0000-26251   04-2837575
(Commission File Number)   (IRS Employer Identification No.)
310 Littleton Road, Westford, Massachusetts   01886
(Address of Principal Executive Offices)   (Zip Code)

 

(978) 614-4000

(Registrant’s Telephone Number, Including Area Code)

 

Not Applicable

(Former Name or Former Address, If Changed Since Last Report)

 


 

Check the appropriate box below if the Form 8-K filing is intended to simultaneously satisfy the filing obligation of the registrant under any of the following provisions:

 

¨ Written communications pursuant to Rule 425 under the Securities Act (17 CFR 230.425)

 

¨ Soliciting material pursuant to Rule 14a-12 under the Exchange Act (17 CFR 240.14a-12)

 

¨ Pre-commencement communications pursuant to Rule 14d-2(b) under the Exchange Act (17 CFR 240.14d-2(b))

 

¨ Pre-commencement communications pursuant to Rule 13e-4(c) under the Exchange Act (17 CFR 240.13e-4(c))

 



NetScout Systems, Inc. (“NetScout”) filed a Current Report on Form 8-K on April 20, 2005, to report its acquisition of Quantiva, Inc. (“Quantiva”).
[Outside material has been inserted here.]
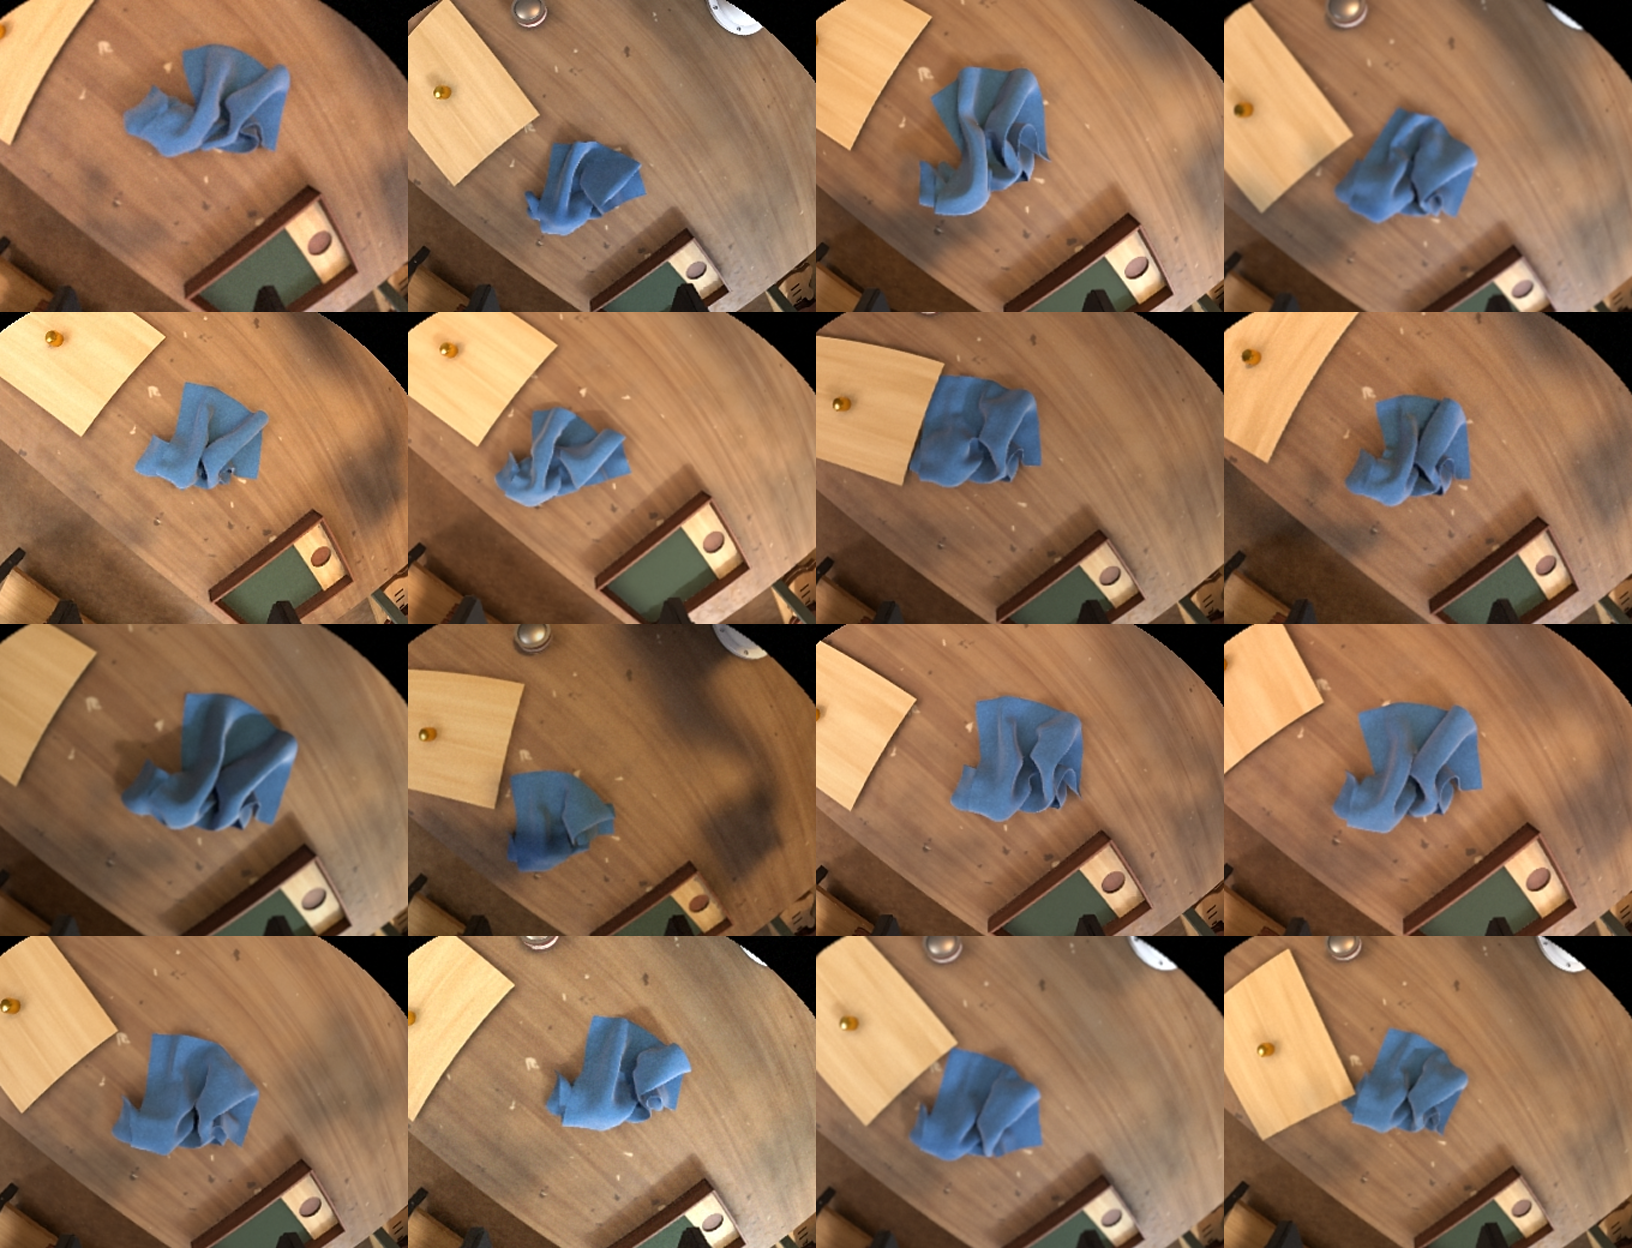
The purpose of this amendment is to provide the financial statements and information required by Item 9.01 of Form 8-K.

 

ITEM 9.01. FINANCIAL STATEMENTS AND EXHIBITS.

 

(a) Financial Statements of Business Acquired

 

The following audited financial statements of Quantiva are filed herewith as Exhibit 99.2:

 

  I. Report of Independent Registered Public Accounting Firm

 

  II. Balance Sheets as of December 31, 2004 and 2003

 

  III. Statements of Operations for the Years Ended December 31, 2004 and 2003 and for the Cumulative Period from March 3, 2000 (Date of Inception) Through December 31, 2004

 

  IV. Statements of Cash Flows for the Years Ended December 31, 2004 and 2003 and for the Cumulative Period from March 3, 2000 (Date of Inception) Through December 31, 2004

 

  V. Statement of Stockholders’ Equity for the Period from March 3, 2000 (Date of Inception) Through December 31, 2004

 

  VI. Notes to Financial Statements

 

(b) Pro Forma Financial Information

 

The following unaudited combined pro forma financial statements of NetScout are filed herewith as Exhibit 99.3:

 

  I. Introduction to Unaudited Combined Pro Forma Financial Statements

 

  II. Unaudited Combined Pro Forma Balance Sheet as of March 31, 2005

 

  III. Unaudited Combined Pro Forma Statement of Operations for the Twelve Months Ended March 31, 2005

 

  IV. Notes to Unaudited Combined Pro Forma Financial Statements

 

(c) Exhibits

 

2.1    Asset Purchase Agreement dated as of February 12, 2005, between NetScout and Quantiva (previously filed as Exhibit 2.1 to NetScout’s Current Report on Form 8-K, dated as of April 14, 2005, and filed with the Securities and Exchange Commission on April 20, 2005).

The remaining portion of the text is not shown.